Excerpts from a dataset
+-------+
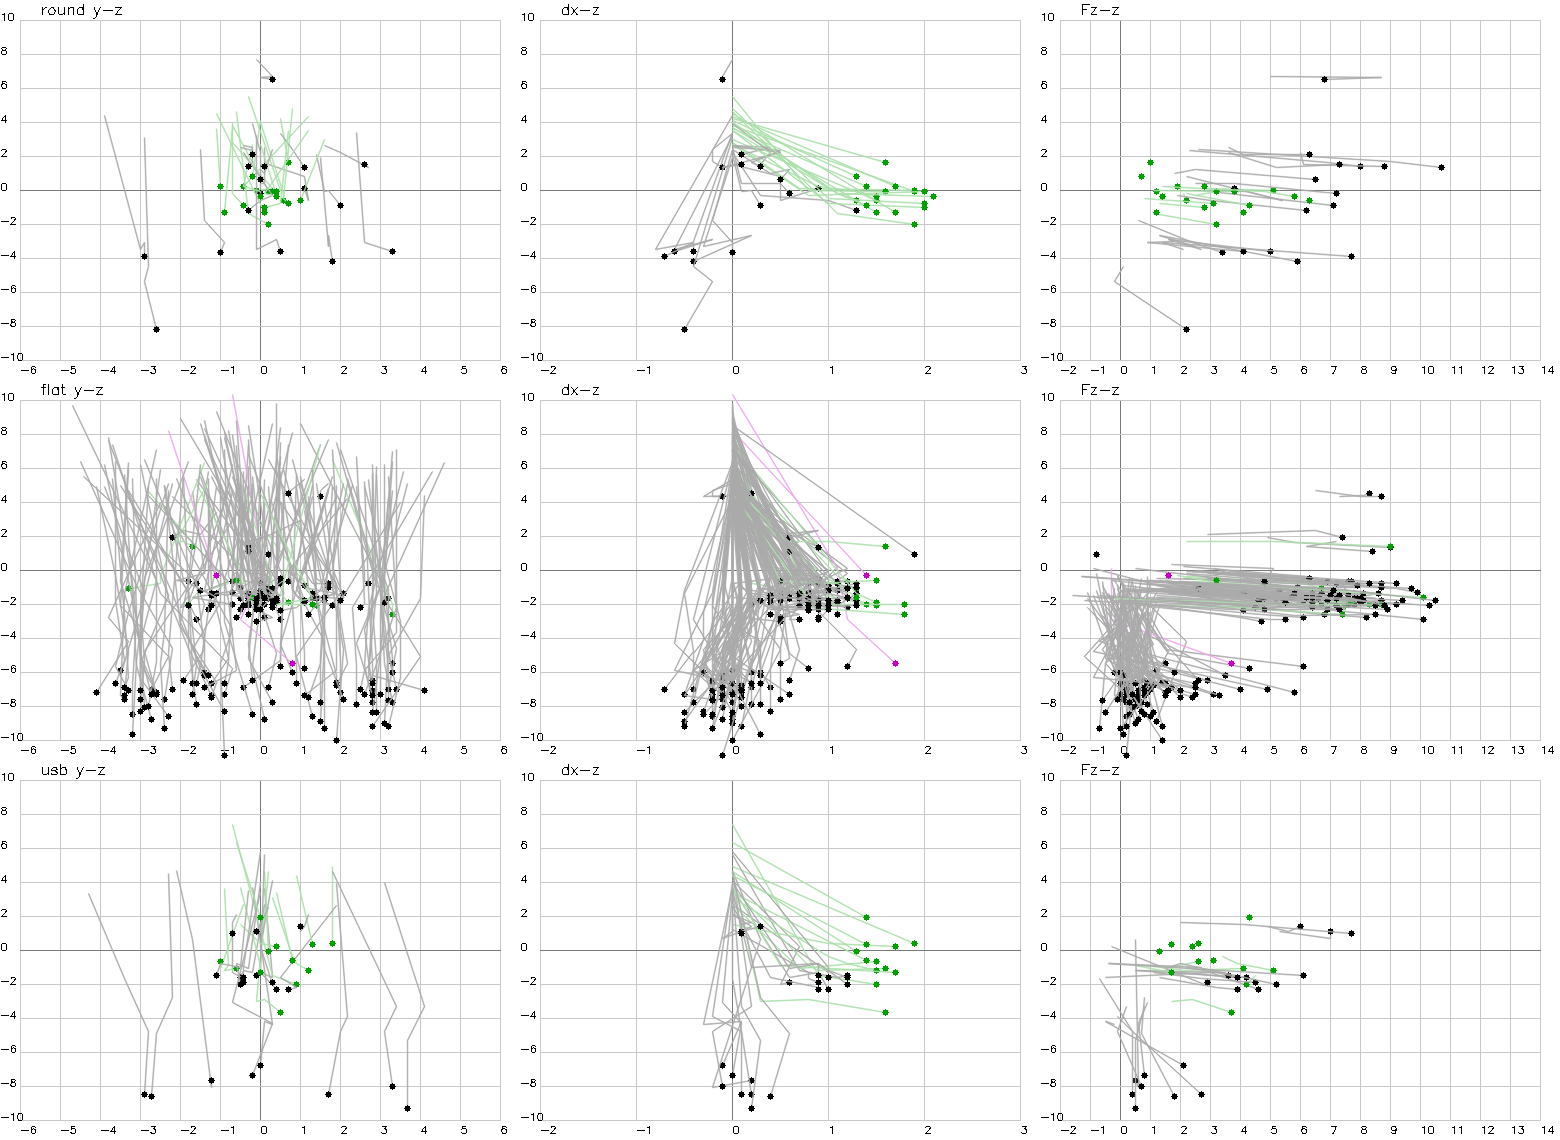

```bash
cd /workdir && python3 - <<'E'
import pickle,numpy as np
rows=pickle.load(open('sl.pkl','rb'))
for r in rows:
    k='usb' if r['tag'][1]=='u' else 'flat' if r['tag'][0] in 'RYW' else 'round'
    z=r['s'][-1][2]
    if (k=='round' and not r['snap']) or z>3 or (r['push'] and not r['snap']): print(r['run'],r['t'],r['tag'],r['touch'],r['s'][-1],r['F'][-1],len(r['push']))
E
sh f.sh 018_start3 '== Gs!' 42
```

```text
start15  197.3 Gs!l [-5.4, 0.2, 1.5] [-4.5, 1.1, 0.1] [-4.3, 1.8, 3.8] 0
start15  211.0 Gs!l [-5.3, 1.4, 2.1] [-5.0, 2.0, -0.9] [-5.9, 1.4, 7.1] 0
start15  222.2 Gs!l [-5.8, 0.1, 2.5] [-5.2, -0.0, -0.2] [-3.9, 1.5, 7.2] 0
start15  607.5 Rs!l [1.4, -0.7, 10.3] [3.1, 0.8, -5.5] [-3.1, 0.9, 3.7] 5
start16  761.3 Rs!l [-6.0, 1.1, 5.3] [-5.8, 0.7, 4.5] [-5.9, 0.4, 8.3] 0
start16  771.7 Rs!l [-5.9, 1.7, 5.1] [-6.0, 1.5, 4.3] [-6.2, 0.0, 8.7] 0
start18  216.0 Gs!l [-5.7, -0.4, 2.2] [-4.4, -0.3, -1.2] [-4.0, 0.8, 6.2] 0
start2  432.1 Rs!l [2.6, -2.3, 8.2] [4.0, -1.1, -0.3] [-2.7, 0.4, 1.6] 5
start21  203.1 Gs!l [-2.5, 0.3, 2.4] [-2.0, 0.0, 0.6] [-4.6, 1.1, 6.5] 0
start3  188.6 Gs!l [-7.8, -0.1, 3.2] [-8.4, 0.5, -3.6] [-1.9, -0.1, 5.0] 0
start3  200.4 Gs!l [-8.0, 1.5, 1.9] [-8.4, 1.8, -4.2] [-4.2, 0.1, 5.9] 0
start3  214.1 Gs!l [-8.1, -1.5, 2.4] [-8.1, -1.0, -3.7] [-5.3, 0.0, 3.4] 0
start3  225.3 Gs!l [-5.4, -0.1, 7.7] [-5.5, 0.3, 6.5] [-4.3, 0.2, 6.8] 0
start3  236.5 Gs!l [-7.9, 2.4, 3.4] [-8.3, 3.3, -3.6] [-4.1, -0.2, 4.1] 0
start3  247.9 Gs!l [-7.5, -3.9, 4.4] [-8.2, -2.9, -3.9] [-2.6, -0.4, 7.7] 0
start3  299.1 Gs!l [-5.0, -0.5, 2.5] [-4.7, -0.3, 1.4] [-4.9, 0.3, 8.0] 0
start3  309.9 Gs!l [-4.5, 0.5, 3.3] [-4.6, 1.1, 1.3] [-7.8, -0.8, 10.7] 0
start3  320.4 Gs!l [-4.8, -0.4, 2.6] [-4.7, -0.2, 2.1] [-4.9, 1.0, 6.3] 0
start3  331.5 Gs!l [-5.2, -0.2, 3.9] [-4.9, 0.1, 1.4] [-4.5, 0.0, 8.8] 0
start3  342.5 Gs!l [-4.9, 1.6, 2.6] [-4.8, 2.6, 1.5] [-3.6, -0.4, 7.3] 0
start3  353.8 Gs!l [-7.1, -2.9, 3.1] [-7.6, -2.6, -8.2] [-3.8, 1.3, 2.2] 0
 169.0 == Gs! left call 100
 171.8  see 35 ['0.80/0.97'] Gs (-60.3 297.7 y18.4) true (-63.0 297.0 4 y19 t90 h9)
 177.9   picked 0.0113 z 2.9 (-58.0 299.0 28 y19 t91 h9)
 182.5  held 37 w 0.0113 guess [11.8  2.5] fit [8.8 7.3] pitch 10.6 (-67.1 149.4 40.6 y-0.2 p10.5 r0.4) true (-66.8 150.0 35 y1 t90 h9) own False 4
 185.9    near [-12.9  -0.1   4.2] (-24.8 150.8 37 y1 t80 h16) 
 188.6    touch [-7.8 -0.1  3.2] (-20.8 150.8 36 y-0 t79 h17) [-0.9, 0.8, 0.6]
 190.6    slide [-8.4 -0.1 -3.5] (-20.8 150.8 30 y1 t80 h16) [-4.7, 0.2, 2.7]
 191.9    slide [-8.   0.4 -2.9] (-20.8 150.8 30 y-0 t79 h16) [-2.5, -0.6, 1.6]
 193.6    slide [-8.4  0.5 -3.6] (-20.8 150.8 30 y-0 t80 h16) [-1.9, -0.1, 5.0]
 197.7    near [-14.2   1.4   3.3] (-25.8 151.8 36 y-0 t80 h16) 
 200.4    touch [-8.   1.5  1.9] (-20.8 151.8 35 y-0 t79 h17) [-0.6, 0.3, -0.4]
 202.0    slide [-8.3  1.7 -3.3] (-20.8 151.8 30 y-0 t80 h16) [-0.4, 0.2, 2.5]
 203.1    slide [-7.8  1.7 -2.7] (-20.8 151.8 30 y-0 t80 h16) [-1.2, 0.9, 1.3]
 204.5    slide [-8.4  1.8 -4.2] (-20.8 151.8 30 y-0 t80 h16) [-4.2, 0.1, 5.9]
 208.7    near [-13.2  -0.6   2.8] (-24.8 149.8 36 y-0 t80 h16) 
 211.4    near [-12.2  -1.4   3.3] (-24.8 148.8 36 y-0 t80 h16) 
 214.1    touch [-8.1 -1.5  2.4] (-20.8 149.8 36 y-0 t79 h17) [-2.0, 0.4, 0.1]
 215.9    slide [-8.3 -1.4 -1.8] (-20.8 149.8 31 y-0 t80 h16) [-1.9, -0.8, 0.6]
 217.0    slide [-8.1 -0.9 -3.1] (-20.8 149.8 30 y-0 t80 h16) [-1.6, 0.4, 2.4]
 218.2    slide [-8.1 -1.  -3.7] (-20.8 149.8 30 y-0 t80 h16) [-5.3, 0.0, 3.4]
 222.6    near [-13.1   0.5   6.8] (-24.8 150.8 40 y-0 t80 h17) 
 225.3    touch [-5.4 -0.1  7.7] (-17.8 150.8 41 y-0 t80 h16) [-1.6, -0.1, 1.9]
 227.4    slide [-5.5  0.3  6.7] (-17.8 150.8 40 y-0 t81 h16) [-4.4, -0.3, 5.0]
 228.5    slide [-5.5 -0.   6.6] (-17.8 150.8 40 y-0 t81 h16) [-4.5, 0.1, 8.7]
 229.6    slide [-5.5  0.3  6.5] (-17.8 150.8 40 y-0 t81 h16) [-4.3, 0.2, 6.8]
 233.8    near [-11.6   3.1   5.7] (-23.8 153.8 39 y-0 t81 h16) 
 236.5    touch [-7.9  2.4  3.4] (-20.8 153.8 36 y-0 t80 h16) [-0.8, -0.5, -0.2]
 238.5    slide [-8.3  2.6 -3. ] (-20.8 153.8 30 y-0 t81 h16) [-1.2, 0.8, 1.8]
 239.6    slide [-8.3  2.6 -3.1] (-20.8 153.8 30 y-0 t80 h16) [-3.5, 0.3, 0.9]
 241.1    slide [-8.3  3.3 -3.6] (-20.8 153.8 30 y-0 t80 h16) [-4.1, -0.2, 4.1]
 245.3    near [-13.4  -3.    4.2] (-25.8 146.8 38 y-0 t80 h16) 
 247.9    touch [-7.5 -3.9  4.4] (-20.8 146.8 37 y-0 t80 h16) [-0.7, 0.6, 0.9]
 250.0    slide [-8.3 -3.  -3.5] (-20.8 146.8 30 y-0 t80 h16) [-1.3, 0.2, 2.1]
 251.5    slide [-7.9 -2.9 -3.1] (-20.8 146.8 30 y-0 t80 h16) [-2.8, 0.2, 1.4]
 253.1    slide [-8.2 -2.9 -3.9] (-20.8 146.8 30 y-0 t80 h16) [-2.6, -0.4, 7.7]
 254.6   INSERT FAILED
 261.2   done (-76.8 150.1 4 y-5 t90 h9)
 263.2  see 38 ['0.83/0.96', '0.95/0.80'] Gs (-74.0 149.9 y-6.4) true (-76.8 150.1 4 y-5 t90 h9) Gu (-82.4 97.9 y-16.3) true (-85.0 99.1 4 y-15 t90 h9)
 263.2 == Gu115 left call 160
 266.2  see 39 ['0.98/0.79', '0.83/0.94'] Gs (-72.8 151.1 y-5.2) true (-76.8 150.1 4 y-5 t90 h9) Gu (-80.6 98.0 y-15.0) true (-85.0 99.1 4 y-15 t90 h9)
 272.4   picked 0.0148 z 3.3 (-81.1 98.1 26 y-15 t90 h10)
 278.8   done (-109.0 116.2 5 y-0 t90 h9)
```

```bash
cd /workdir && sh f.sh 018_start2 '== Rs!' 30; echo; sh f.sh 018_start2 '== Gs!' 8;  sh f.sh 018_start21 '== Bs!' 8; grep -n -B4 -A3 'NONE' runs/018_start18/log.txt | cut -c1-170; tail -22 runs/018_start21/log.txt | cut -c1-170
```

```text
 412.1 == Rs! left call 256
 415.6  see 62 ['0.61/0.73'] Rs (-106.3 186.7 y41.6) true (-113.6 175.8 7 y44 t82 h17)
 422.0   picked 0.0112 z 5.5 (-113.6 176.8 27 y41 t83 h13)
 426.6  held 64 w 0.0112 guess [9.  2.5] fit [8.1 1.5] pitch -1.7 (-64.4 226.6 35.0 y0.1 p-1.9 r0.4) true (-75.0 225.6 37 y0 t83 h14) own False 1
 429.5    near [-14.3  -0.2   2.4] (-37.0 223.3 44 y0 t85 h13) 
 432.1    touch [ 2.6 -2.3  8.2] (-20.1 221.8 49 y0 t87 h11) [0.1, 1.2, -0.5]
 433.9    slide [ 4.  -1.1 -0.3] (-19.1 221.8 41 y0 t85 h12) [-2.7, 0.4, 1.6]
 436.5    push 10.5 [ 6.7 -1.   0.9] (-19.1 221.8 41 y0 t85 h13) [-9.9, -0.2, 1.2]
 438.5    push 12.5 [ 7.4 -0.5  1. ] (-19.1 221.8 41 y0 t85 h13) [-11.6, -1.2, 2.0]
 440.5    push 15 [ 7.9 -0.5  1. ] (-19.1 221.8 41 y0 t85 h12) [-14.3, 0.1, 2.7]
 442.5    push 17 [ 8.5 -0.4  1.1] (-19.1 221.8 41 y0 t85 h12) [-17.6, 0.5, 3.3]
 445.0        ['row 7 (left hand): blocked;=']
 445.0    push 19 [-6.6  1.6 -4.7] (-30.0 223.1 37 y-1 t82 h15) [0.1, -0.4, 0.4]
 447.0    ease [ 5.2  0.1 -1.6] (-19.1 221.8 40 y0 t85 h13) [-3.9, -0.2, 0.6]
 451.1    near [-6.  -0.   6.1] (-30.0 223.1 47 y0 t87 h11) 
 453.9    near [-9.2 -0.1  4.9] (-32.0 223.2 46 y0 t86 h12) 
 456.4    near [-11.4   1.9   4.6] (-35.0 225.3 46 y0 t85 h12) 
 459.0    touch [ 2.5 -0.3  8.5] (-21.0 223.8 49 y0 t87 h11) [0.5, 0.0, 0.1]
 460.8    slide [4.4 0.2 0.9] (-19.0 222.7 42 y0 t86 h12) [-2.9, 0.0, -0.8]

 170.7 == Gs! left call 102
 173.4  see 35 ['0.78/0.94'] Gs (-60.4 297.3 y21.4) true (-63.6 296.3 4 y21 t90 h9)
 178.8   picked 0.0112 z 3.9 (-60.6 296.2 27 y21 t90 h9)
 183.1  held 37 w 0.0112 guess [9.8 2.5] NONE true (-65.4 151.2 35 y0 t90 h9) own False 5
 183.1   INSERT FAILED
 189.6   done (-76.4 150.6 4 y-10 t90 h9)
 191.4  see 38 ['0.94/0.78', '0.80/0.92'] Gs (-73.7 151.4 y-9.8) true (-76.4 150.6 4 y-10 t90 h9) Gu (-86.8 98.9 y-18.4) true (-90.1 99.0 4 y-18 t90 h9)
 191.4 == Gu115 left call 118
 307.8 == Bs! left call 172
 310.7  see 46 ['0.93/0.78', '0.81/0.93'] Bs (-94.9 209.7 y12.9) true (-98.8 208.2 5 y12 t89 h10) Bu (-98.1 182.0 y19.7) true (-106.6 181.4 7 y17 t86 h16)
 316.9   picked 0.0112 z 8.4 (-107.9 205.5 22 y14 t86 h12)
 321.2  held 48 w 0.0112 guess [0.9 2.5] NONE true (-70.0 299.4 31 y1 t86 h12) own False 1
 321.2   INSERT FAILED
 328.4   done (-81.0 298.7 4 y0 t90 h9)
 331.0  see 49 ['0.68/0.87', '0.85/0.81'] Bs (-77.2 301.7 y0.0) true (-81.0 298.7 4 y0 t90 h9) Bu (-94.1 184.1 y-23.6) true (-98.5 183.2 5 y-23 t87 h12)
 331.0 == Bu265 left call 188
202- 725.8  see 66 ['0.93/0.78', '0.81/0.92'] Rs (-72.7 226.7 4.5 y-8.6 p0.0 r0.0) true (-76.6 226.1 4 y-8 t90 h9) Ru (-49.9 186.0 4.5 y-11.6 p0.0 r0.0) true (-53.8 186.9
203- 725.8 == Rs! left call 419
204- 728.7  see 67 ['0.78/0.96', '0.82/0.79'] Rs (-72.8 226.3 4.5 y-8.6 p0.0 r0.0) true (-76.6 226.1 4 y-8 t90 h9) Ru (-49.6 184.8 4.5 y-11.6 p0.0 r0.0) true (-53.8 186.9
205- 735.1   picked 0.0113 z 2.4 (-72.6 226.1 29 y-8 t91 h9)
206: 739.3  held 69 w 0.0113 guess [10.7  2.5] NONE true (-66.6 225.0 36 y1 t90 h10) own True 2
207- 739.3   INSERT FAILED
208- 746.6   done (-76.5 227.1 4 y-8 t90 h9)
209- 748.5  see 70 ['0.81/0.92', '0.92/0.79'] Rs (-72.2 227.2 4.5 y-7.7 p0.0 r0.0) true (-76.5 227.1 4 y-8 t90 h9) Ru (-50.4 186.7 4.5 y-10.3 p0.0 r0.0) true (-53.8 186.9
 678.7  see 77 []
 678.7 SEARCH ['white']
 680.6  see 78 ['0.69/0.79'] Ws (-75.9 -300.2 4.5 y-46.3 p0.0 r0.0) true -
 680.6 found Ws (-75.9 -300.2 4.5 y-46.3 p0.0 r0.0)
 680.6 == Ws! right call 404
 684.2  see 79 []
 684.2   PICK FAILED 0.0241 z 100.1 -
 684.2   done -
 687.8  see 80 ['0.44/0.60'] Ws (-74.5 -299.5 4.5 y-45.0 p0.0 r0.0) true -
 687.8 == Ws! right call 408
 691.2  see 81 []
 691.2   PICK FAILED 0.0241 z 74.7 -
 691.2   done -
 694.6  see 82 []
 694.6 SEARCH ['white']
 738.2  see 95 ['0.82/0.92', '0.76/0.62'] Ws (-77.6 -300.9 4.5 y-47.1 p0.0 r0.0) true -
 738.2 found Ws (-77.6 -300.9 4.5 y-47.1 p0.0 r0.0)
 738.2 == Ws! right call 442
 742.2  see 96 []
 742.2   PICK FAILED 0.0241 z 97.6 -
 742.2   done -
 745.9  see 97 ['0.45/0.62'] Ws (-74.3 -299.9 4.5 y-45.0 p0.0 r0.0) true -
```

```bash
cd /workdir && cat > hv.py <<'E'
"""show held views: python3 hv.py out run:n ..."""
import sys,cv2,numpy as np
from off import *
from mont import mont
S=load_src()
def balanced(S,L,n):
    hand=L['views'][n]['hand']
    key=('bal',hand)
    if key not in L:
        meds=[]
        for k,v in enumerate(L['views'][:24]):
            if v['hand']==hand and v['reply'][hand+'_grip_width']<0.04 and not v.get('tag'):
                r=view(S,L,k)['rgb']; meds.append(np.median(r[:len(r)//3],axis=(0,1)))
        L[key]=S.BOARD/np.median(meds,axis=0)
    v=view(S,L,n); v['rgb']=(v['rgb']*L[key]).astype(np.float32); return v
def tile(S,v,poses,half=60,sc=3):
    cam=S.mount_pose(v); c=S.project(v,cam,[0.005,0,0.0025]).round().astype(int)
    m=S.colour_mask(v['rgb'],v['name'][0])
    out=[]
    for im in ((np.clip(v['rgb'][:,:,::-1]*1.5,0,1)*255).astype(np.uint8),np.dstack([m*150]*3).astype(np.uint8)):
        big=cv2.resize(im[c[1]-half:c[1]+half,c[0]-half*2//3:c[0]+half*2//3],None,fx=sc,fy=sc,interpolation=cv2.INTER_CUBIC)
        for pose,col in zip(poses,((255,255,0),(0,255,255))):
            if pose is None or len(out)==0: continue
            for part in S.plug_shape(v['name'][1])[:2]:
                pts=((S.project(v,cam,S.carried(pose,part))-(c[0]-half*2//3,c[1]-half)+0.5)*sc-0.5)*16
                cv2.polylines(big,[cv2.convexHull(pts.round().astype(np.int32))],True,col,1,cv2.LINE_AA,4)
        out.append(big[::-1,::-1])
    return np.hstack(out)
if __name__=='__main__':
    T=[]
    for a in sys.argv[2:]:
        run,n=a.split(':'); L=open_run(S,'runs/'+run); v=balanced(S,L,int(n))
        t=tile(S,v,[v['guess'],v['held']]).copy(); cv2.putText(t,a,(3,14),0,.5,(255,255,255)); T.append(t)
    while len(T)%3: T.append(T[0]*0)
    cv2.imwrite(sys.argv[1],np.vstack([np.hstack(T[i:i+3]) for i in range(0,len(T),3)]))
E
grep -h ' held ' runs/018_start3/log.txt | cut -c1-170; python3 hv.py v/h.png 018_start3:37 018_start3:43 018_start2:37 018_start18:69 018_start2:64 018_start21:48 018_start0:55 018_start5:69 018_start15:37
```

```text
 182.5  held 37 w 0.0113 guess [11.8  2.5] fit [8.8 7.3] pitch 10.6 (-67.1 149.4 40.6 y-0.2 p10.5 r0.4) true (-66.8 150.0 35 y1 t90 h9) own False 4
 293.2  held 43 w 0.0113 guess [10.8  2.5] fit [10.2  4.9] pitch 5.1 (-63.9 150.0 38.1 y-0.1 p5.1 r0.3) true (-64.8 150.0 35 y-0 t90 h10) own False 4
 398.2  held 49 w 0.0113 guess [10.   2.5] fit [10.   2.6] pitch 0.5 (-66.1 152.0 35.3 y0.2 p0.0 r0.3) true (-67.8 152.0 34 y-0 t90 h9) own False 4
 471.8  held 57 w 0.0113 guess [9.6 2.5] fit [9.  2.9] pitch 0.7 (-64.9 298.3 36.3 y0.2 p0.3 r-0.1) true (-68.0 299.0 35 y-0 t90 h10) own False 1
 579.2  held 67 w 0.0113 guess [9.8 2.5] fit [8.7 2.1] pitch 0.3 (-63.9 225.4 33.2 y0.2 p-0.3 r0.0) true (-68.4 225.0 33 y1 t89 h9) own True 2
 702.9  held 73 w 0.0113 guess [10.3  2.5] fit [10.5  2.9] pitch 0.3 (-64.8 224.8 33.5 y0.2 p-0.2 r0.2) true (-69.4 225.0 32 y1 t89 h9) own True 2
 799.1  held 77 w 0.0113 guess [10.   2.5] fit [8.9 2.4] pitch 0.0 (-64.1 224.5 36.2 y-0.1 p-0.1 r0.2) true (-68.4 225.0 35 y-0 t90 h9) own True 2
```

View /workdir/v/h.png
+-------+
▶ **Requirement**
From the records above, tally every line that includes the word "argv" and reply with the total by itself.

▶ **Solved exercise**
2